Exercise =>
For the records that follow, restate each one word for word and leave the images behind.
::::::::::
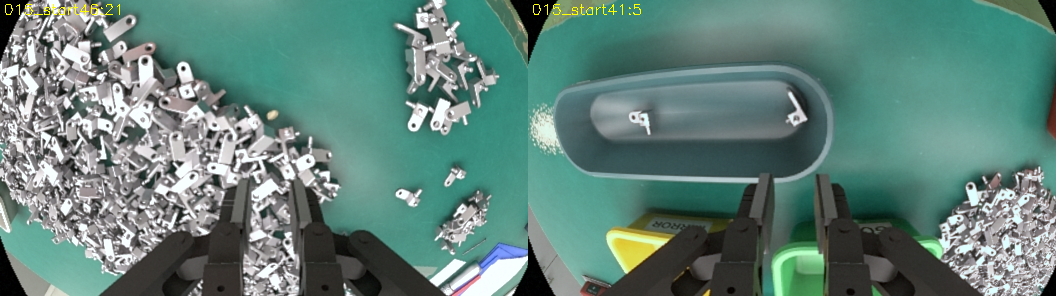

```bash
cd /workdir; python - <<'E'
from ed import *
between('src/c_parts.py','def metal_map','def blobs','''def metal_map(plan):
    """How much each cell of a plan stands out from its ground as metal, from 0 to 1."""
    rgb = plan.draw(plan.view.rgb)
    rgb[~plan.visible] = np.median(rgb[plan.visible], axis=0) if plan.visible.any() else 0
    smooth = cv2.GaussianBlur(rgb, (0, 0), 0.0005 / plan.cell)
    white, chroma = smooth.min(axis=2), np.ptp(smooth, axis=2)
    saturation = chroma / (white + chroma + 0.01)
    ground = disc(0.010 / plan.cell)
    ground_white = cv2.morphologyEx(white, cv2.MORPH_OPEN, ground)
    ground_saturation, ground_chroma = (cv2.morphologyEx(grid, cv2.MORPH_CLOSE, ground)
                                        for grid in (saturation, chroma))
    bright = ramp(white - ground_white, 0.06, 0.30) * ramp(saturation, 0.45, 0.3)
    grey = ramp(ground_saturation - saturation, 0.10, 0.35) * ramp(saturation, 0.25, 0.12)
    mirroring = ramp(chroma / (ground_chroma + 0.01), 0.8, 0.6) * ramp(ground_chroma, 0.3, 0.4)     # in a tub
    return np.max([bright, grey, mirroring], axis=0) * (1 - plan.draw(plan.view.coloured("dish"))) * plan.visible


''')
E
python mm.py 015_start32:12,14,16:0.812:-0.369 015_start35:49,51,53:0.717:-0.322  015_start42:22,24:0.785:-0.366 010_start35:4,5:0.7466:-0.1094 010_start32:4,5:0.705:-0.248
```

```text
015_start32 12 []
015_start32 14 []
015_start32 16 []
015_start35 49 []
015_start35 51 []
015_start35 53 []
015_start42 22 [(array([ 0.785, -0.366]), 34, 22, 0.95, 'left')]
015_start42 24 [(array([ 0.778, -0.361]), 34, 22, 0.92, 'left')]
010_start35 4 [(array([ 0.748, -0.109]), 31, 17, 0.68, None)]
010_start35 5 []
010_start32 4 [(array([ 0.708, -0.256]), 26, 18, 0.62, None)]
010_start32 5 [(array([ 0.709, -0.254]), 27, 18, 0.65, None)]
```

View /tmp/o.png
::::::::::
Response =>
```bash
cd /workdir; python - <<'E'
from ed import *
between('src/c_parts.py','def metal_map','def blobs','''def metal_map(plan):
    """How much each cell of a plan stands out from its ground as metal, from 0 to 1."""
    rgb = plan.draw(plan.view.rgb)
    rgb[~plan.visible] = np.median(rgb[plan.visible], axis=0) if plan.visible.any() else 0
    smooth = cv2.GaussianBlur(rgb, (0, 0), 0.0005 / plan.cell)
    white, chroma = smooth.min(axis=2), np.ptp(smooth, axis=2)
    saturation = chroma / (white + chroma + 0.01)
    ground = disc(0.010 / plan.cell)
    ground_white = cv2.morphologyEx(white, cv2.MORPH_OPEN, ground)
    ground_saturation, ground_chroma = (cv2.morphologyEx(grid, cv2.MORPH_CLOSE, ground)
                                        for grid in (saturation, chroma))
    bright = ramp(white - ground_white, 0.06, 0.30) * ramp(saturation, 0.45, 0.3)
    grey = ramp(ground_saturation - saturation, 0.10, 0.35) * ramp(saturation, 0.25, 0.12)
    mirroring = ramp(chroma / (ground_chroma + 0.01), 0.8, 0.6) * ramp(ground_chroma, 0.3, 0.4)     # in a tub
    return np.max([bright, grey, mirroring], axis=0) * (1 - plan.draw(plan.view.coloured("dish"))) * plan.visible


''')
E
python mm.py 015_start32:12,14,16:0.812:-0.369 015_start35:49,51,53:0.717:-0.322  015_start42:22,24:0.785:-0.366 010_start35:4,5:0.7466:-0.1094 010_start32:4,5:0.705:-0.248
```

```text
015_start32 12 []
015_start32 14 []
015_start32 16 []
015_start35 49 []
015_start35 51 []
015_start35 53 []
015_start42 22 [(array([ 0.785, -0.366]), 34, 22, 0.95, 'left')]
015_start42 24 [(array([ 0.778, -0.361]), 34, 22, 0.92, 'left')]
010_start35 4 [(array([ 0.748, -0.109]), 31, 17, 0.68, None)]
010_start35 5 []
010_start32 4 [(array([ 0.708, -0.256]), 26, 18, 0.62, None)]
010_start32 5 [(array([ 0.709, -0.254]), 27, 18, 0.65, None)]
```

View /tmp/o.png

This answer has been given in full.